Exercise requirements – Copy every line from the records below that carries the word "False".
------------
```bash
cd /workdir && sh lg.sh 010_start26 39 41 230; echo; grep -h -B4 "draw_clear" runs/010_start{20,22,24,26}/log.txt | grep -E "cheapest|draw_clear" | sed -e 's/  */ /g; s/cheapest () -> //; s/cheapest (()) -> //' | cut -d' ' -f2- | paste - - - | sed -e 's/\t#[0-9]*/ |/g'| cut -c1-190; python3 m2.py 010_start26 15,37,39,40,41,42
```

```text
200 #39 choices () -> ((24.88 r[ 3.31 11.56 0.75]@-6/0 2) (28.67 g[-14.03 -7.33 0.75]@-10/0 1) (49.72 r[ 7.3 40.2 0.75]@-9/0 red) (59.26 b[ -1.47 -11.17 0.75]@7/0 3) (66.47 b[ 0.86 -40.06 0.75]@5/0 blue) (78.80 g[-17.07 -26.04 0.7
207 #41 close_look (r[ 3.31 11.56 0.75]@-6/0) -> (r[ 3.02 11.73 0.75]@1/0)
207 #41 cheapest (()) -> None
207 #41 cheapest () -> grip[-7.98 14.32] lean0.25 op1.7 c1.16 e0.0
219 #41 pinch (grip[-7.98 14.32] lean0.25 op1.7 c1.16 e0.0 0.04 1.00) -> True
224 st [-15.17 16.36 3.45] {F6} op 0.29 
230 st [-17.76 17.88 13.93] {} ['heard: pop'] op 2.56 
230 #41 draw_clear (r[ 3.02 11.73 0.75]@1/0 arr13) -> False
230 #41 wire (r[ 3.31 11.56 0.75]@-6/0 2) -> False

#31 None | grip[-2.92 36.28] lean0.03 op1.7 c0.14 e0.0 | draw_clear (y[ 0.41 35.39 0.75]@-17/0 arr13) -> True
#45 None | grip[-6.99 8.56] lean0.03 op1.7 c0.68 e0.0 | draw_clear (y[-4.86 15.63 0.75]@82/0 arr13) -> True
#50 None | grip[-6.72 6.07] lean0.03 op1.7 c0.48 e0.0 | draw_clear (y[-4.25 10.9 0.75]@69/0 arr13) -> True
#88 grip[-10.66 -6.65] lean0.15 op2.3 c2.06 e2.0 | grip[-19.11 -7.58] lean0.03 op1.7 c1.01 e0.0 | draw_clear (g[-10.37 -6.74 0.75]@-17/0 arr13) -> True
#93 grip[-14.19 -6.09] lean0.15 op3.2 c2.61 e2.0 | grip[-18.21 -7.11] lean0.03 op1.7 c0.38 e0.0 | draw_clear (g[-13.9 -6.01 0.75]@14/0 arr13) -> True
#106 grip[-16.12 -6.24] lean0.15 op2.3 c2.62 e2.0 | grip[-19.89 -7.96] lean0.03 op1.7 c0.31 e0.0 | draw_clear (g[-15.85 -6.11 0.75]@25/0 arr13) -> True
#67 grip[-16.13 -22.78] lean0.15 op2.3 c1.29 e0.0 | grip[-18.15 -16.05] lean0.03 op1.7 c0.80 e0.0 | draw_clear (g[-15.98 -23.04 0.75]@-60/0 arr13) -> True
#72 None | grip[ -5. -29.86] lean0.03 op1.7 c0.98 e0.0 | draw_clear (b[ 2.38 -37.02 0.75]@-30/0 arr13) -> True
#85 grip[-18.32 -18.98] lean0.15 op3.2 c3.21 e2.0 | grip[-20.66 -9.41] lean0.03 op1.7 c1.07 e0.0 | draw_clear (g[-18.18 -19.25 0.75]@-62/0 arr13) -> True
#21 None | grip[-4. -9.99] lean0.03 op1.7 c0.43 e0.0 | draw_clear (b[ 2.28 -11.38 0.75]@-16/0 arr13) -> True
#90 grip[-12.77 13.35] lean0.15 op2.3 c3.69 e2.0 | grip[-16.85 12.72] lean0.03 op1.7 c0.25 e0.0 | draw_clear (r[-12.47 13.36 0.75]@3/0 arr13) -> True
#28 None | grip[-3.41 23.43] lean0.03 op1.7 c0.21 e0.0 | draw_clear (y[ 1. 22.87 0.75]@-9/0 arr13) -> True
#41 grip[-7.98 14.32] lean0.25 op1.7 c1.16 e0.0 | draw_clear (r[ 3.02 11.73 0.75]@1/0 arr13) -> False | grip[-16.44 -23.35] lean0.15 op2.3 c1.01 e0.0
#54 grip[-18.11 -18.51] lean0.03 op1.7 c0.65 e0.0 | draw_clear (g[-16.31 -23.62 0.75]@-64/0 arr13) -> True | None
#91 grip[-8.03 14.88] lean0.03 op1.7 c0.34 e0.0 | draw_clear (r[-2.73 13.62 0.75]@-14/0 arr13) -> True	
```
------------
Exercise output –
230 #41 draw_clear (r[ 3.02 11.73 0.75]@1/0 arr13) -> False
230 #41 wire (r[ 3.31 11.56 0.75]@-6/0 2) -> False
#41 grip[-7.98 14.32] lean0.25 op1.7 c1.16 e0.0 | draw_clear (r[ 3.02 11.73 0.75]@1/0 arr13) -> False | grip[-16.44 -23.35] lean0.15 op2.3 c1.01 e0.0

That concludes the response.